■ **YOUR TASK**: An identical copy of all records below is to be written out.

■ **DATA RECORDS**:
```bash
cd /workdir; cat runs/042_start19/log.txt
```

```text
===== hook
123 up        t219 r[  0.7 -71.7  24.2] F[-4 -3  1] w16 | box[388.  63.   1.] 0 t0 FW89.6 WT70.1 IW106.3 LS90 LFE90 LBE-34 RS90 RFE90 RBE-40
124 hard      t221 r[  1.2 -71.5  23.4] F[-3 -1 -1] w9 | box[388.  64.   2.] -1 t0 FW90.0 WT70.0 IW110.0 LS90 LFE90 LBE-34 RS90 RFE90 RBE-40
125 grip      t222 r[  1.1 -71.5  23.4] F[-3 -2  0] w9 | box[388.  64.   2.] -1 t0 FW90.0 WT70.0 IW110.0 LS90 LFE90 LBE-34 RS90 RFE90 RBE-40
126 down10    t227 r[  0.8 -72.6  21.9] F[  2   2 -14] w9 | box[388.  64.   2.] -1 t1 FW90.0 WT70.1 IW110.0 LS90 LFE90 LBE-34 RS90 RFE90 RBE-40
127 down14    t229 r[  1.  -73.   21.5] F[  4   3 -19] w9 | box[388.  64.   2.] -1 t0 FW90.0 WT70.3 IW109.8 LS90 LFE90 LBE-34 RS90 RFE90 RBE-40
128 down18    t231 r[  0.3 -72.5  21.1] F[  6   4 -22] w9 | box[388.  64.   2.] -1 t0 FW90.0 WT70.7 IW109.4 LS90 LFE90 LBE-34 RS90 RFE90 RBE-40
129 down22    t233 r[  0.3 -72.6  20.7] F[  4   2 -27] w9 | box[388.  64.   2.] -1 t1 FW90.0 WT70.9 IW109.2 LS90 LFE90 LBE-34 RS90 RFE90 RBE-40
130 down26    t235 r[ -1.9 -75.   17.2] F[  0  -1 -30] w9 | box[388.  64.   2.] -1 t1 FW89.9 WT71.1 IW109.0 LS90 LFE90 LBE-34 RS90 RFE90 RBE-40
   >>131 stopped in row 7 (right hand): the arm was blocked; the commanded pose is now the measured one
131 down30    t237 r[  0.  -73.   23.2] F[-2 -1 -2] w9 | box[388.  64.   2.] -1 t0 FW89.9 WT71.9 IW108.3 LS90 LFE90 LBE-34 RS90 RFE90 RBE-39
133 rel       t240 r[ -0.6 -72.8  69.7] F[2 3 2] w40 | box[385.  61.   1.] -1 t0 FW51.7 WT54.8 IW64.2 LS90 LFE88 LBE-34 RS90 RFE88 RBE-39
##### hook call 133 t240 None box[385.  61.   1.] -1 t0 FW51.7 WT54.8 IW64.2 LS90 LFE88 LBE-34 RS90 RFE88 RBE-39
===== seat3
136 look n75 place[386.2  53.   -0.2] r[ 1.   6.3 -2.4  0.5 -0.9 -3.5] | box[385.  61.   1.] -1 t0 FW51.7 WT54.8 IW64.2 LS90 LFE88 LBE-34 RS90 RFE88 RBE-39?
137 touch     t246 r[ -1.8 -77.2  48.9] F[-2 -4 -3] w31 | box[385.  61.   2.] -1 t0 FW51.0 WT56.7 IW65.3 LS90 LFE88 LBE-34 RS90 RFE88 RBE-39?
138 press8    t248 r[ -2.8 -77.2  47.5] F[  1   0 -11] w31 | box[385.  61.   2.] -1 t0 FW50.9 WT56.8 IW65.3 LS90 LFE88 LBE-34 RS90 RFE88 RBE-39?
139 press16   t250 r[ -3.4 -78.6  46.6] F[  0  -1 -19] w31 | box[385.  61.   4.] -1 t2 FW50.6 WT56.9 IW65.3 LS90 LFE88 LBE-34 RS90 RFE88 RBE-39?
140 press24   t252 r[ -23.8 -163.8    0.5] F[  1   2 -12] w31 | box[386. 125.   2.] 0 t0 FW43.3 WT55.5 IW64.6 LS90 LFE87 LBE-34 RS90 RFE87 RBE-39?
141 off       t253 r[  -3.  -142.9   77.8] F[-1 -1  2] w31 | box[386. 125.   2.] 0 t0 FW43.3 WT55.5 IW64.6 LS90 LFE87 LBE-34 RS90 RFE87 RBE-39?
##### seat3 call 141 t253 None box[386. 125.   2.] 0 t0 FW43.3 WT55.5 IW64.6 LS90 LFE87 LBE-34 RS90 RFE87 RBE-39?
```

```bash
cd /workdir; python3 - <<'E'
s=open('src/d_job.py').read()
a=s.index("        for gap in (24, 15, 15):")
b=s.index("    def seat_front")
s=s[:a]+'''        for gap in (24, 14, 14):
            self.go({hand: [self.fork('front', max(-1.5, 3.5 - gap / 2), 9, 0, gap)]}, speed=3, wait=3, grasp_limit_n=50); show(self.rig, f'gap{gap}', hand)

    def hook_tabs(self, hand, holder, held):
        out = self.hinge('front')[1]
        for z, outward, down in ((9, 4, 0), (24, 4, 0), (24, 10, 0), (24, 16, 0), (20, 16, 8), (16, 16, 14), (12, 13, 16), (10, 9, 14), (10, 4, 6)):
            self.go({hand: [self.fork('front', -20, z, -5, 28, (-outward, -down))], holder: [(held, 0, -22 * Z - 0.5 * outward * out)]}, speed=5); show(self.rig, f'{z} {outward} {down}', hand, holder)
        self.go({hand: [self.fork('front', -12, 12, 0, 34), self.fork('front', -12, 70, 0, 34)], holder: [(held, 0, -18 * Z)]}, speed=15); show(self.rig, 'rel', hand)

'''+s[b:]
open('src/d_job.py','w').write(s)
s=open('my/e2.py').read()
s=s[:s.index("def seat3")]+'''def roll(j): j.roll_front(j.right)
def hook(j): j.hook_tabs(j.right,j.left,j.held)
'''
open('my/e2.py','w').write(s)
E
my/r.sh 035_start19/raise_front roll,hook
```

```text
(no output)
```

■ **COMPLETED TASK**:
```bash
cd /workdir; cat runs/042_start19/log.txt
```

```text
===== hook
123 up        t219 r[  0.7 -71.7  24.2] F[-4 -3  1] w16 | box[388.  63.   1.] 0 t0 FW89.6 WT70.1 IW106.3 LS90 LFE90 LBE-34 RS90 RFE90 RBE-40
124 hard      t221 r[  1.2 -71.5  23.4] F[-3 -1 -1] w9 | box[388.  64.   2.] -1 t0 FW90.0 WT70.0 IW110.0 LS90 LFE90 LBE-34 RS90 RFE90 RBE-40
125 grip      t222 r[  1.1 -71.5  23.4] F[-3 -2  0] w9 | box[388.  64.   2.] -1 t0 FW90.0 WT70.0 IW110.0 LS90 LFE90 LBE-34 RS90 RFE90 RBE-40
126 down10    t227 r[  0.8 -72.6  21.9] F[  2   2 -14] w9 | box[388.  64.   2.] -1 t1 FW90.0 WT70.1 IW110.0 LS90 LFE90 LBE-34 RS90 RFE90 RBE-40
127 down14    t229 r[  1.  -73.   21.5] F[  4   3 -19] w9 | box[388.  64.   2.] -1 t0 FW90.0 WT70.3 IW109.8 LS90 LFE90 LBE-34 RS90 RFE90 RBE-40
128 down18    t231 r[  0.3 -72.5  21.1] F[  6   4 -22] w9 | box[388.  64.   2.] -1 t0 FW90.0 WT70.7 IW109.4 LS90 LFE90 LBE-34 RS90 RFE90 RBE-40
129 down22    t233 r[  0.3 -72.6  20.7] F[  4   2 -27] w9 | box[388.  64.   2.] -1 t1 FW90.0 WT70.9 IW109.2 LS90 LFE90 LBE-34 RS90 RFE90 RBE-40
130 down26    t235 r[ -1.9 -75.   17.2] F[  0  -1 -30] w9 | box[388.  64.   2.] -1 t1 FW89.9 WT71.1 IW109.0 LS90 LFE90 LBE-34 RS90 RFE90 RBE-40
   >>131 stopped in row 7 (right hand): the arm was blocked; the commanded pose is now the measured one
131 down30    t237 r[  0.  -73.   23.2] F[-2 -1 -2] w9 | box[388.  64.   2.] -1 t0 FW89.9 WT71.9 IW108.3 LS90 LFE90 LBE-34 RS90 RFE90 RBE-39
133 rel       t240 r[ -0.6 -72.8  69.7] F[2 3 2] w40 | box[385.  61.   1.] -1 t0 FW51.7 WT54.8 IW64.2 LS90 LFE88 LBE-34 RS90 RFE88 RBE-39
##### hook call 133 t240 None box[385.  61.   1.] -1 t0 FW51.7 WT54.8 IW64.2 LS90 LFE88 LBE-34 RS90 RFE88 RBE-39
===== seat3
136 look n75 place[386.2  53.   -0.2] r[ 1.   6.3 -2.4  0.5 -0.9 -3.5] | box[385.  61.   1.] -1 t0 FW51.7 WT54.8 IW64.2 LS90 LFE88 LBE-34 RS90 RFE88 RBE-39?
137 touch     t246 r[ -1.8 -77.2  48.9] F[-2 -4 -3] w31 | box[385.  61.   2.] -1 t0 FW51.0 WT56.7 IW65.3 LS90 LFE88 LBE-34 RS90 RFE88 RBE-39?
138 press8    t248 r[ -2.8 -77.2  47.5] F[  1   0 -11] w31 | box[385.  61.   2.] -1 t0 FW50.9 WT56.8 IW65.3 LS90 LFE88 LBE-34 RS90 RFE88 RBE-39?
139 press16   t250 r[ -3.4 -78.6  46.6] F[  0  -1 -19] w31 | box[385.  61.   4.] -1 t2 FW50.6 WT56.9 IW65.3 LS90 LFE88 LBE-34 RS90 RFE88 RBE-39?
140 press24   t252 r[ -23.8 -163.8    0.5] F[  1   2 -12] w31 | box[386. 125.   2.] 0 t0 FW43.3 WT55.5 IW64.6 LS90 LFE87 LBE-34 RS90 RFE87 RBE-39?
141 off       t253 r[  -3.  -142.9   77.8] F[-1 -1  2] w31 | box[386. 125.   2.] 0 t0 FW43.3 WT55.5 IW64.6 LS90 LFE87 LBE-34 RS90 RFE87 RBE-39?
##### seat3 call 141 t253 None box[386. 125.   2.] 0 t0 FW43.3 WT55.5 IW64.6 LS90 LFE87 LBE-34 RS90 RFE87 RBE-39?
```

```bash
cd /workdir; python3 - <<'E'
s=open('src/d_job.py').read()
a=s.index("        for gap in (24, 15, 15):")
b=s.index("    def seat_front")
s=s[:a]+'''        for gap in (24, 14, 14):
            self.go({hand: [self.fork('front', max(-1.5, 3.5 - gap / 2), 9, 0, gap)]}, speed=3, wait=3, grasp_limit_n=50); show(self.rig, f'gap{gap}', hand)

    def hook_tabs(self, hand, holder, held):
        out = self.hinge('front')[1]
        for z, outward, down in ((9, 4, 0), (24, 4, 0), (24, 10, 0), (24, 16, 0), (20, 16, 8), (16, 16, 14), (12, 13, 16), (10, 9, 14), (10, 4, 6)):
            self.go({hand: [self.fork('front', -20, z, -5, 28, (-outward, -down))], holder: [(held, 0, -22 * Z - 0.5 * outward * out)]}, speed=5); show(self.rig, f'{z} {outward} {down}', hand, holder)
        self.go({hand: [self.fork('front', -12, 12, 0, 34), self.fork('front', -12, 70, 0, 34)], holder: [(held, 0, -18 * Z)]}, speed=15); show(self.rig, 'rel', hand)

'''+s[b:]
open('src/d_job.py','w').write(s)
s=open('my/e2.py').read()
s=s[:s.index("def seat3")]+'''def roll(j): j.roll_front(j.right)
def hook(j): j.hook_tabs(j.right,j.left,j.held)
'''
open('my/e2.py','w').write(s)
E
my/r.sh 035_start19/raise_front roll,hook
```

```text
(no output)
```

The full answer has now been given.